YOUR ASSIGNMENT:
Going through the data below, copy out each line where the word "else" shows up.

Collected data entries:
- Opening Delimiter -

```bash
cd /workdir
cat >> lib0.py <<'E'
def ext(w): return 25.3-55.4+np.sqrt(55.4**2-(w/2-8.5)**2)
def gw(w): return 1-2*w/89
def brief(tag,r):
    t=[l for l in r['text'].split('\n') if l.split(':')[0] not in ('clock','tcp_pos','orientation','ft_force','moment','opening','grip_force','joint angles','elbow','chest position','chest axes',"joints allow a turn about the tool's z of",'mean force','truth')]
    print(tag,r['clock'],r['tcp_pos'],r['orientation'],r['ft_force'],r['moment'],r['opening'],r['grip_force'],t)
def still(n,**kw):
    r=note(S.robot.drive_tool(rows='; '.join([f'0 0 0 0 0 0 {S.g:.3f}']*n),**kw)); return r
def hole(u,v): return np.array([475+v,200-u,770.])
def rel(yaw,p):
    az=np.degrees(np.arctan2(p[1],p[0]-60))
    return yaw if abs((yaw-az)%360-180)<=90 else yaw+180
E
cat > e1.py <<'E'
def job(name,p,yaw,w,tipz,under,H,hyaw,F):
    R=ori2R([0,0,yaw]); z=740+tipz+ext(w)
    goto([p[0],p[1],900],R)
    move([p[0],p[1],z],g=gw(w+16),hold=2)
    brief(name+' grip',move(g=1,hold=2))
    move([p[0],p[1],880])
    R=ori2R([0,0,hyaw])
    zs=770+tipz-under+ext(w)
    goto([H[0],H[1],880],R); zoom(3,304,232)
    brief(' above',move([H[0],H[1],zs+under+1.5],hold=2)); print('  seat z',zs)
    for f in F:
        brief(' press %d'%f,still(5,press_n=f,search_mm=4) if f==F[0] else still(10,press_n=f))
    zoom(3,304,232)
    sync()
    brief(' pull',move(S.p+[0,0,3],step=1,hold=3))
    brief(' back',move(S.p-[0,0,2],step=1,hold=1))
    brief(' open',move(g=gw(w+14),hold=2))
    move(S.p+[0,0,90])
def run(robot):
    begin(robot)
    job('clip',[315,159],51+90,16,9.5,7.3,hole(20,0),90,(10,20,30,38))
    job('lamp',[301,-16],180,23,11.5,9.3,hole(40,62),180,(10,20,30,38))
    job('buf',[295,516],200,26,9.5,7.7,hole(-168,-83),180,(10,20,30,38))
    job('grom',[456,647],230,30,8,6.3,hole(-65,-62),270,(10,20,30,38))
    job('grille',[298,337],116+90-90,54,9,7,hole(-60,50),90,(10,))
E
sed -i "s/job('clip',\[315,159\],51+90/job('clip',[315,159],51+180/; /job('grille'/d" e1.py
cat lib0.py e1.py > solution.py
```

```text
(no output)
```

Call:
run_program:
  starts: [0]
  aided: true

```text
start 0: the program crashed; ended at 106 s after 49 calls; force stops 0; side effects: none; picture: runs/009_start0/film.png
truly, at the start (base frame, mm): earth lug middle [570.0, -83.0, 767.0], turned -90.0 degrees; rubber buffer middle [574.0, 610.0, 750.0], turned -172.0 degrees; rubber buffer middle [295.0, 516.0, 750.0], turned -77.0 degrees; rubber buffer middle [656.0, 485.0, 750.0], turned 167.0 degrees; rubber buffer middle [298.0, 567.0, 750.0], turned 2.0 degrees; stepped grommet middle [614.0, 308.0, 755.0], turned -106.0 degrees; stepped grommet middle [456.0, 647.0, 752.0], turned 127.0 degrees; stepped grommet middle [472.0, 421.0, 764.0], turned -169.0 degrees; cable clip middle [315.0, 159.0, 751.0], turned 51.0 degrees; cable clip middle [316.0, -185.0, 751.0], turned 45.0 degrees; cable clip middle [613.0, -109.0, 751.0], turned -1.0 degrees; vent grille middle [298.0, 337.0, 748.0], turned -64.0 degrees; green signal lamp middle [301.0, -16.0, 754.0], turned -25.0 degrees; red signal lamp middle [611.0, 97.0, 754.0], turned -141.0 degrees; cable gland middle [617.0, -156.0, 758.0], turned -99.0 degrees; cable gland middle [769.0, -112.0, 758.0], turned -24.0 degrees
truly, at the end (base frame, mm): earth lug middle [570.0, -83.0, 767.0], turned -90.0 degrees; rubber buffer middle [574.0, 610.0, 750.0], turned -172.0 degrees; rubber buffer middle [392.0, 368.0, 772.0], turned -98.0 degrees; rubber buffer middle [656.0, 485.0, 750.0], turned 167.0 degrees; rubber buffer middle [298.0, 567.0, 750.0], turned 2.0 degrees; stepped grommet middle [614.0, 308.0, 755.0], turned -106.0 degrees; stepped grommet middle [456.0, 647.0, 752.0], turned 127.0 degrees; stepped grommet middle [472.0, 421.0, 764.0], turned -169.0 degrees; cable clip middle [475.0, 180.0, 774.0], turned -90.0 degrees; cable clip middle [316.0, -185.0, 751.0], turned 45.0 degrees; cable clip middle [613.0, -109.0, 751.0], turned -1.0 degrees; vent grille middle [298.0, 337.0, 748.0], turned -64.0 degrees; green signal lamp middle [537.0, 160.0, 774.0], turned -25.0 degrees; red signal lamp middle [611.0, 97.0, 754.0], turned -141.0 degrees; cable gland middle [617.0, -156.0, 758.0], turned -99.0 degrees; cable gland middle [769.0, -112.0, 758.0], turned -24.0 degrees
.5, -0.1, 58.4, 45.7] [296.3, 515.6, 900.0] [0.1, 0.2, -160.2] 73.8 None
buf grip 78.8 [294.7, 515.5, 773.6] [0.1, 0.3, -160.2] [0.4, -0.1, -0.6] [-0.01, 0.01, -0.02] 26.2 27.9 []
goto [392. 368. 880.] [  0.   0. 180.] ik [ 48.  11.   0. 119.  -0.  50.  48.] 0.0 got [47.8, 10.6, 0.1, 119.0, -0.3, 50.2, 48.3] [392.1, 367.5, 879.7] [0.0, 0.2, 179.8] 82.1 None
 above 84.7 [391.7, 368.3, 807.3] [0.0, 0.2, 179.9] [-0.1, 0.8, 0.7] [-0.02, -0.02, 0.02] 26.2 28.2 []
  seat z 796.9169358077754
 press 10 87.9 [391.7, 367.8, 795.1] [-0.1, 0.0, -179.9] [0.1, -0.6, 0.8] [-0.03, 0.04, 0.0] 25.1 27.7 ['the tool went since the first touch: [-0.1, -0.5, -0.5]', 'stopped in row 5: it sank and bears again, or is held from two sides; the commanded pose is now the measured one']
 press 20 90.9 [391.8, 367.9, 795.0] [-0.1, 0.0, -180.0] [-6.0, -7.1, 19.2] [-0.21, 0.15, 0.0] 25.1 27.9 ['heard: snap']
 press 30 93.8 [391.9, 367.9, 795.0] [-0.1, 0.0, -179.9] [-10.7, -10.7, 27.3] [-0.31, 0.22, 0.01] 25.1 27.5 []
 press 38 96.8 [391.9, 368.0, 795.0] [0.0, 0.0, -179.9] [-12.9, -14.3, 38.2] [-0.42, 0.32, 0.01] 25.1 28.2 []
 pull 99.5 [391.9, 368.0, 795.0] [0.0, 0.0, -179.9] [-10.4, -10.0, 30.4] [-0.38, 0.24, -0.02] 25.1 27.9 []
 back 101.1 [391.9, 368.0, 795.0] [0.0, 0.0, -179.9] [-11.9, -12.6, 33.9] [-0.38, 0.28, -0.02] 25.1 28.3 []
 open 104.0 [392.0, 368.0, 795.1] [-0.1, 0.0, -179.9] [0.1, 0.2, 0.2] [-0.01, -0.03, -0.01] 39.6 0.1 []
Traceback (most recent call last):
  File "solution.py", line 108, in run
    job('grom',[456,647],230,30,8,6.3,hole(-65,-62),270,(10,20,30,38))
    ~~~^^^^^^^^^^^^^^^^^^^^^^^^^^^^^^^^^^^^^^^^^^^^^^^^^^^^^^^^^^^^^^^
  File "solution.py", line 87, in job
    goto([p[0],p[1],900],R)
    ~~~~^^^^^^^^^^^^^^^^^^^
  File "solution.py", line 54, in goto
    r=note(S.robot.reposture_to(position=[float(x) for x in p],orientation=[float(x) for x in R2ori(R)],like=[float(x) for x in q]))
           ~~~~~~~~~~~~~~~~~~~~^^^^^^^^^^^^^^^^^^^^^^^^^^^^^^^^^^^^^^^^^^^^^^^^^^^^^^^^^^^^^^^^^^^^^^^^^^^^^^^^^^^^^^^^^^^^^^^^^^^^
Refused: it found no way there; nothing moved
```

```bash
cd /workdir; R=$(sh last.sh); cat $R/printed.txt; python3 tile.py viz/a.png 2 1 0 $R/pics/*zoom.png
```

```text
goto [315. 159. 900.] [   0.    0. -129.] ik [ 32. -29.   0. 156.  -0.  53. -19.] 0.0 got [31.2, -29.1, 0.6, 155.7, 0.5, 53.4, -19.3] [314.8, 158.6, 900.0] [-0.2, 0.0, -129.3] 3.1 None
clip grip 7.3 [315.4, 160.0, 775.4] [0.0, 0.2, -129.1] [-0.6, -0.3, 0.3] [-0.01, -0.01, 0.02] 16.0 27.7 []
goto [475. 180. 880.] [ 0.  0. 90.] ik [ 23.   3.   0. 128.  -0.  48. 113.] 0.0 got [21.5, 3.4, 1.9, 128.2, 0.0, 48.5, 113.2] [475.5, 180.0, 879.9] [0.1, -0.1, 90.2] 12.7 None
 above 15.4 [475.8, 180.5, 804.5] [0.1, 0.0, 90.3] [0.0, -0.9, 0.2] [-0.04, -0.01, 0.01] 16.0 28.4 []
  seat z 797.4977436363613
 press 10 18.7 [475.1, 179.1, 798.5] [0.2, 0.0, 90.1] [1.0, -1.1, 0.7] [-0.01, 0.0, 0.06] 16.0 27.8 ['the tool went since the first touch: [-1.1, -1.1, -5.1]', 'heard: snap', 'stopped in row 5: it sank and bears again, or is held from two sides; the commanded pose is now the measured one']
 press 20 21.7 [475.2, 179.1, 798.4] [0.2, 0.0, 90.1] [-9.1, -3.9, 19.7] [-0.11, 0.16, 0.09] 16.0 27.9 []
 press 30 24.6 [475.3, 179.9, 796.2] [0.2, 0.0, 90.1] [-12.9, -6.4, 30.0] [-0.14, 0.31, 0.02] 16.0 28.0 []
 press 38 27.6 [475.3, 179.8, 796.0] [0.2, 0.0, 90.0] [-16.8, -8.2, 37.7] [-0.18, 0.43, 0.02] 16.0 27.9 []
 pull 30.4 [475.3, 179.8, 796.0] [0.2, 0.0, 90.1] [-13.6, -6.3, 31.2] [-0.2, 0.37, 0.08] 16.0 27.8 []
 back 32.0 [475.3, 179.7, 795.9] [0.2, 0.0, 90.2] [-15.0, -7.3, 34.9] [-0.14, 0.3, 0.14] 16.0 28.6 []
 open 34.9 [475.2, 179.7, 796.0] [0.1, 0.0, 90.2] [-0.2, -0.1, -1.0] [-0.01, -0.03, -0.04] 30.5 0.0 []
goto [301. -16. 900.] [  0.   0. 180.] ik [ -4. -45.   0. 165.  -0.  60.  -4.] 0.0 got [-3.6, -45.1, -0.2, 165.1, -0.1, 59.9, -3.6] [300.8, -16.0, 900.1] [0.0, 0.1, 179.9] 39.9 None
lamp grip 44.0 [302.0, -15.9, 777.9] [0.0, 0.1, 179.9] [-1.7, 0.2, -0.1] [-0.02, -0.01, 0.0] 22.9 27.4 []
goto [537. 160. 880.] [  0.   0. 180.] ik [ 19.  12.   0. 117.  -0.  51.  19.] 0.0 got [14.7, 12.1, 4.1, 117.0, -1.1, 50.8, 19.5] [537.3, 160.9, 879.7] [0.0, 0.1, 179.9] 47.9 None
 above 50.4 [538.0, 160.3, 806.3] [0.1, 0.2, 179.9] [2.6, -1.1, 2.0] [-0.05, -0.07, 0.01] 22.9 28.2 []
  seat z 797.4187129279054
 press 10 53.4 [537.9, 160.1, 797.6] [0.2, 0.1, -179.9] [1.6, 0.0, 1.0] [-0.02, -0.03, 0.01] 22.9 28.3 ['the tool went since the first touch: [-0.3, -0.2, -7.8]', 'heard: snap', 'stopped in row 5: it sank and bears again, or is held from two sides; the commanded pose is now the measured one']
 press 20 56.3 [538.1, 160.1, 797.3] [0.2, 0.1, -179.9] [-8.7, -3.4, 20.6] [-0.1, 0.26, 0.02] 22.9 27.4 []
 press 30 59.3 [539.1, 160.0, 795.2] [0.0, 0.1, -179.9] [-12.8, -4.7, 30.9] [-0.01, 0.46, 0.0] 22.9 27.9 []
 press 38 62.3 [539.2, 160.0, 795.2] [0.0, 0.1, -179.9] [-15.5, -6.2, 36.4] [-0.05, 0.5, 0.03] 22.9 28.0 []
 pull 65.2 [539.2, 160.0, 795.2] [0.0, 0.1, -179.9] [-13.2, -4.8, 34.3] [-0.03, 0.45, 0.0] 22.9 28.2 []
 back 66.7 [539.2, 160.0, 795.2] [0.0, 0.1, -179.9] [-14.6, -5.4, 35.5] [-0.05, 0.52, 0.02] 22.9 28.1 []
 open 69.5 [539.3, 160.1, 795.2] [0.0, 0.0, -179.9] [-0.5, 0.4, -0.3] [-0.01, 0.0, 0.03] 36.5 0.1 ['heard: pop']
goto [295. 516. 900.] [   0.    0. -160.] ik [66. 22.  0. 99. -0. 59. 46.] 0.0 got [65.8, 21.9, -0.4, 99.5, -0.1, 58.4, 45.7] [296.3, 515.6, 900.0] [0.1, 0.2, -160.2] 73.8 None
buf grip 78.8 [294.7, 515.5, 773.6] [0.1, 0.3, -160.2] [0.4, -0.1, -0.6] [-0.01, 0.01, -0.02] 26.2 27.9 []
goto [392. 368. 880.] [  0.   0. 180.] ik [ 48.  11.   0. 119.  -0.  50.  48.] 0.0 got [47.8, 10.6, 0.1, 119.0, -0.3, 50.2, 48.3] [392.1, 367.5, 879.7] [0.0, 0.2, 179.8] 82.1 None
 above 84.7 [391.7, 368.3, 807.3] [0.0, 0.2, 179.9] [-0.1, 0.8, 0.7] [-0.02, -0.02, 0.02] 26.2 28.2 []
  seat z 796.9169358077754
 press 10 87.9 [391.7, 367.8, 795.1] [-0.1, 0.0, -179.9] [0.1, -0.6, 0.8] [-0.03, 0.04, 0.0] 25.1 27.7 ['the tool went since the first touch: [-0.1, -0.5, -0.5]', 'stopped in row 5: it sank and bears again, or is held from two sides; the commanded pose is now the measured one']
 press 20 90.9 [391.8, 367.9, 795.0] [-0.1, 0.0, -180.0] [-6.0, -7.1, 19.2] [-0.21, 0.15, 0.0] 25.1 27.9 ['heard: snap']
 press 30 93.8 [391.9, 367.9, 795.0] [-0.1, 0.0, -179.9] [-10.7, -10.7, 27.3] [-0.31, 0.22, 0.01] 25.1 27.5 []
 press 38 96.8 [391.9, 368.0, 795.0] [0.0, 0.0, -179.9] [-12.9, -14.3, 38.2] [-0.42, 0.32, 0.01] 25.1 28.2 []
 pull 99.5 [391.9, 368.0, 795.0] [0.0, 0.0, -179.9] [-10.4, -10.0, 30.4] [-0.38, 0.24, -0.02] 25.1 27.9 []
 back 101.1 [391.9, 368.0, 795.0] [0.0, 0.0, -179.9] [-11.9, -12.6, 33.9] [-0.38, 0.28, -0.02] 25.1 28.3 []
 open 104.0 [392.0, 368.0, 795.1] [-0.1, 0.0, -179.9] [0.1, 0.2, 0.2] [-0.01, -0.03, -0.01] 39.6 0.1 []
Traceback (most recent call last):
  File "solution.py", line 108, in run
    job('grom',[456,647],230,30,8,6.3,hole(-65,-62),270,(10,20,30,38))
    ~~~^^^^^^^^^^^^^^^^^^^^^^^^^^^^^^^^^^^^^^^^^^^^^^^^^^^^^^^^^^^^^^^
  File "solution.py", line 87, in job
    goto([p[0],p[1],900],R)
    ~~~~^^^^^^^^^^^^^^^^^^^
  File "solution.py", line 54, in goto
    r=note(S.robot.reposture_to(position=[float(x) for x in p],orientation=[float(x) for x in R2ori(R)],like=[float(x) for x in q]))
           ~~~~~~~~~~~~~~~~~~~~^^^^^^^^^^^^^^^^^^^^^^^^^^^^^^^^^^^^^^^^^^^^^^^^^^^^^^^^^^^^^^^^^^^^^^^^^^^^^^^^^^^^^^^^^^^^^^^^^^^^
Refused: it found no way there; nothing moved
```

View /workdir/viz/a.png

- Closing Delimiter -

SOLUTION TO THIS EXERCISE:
    return yaw if abs((yaw-az)%360-180)<=90 else yaw+180
        brief(' press %d'%f,still(5,press_n=f,search_mm=4) if f==F[0] else still(10,press_n=f))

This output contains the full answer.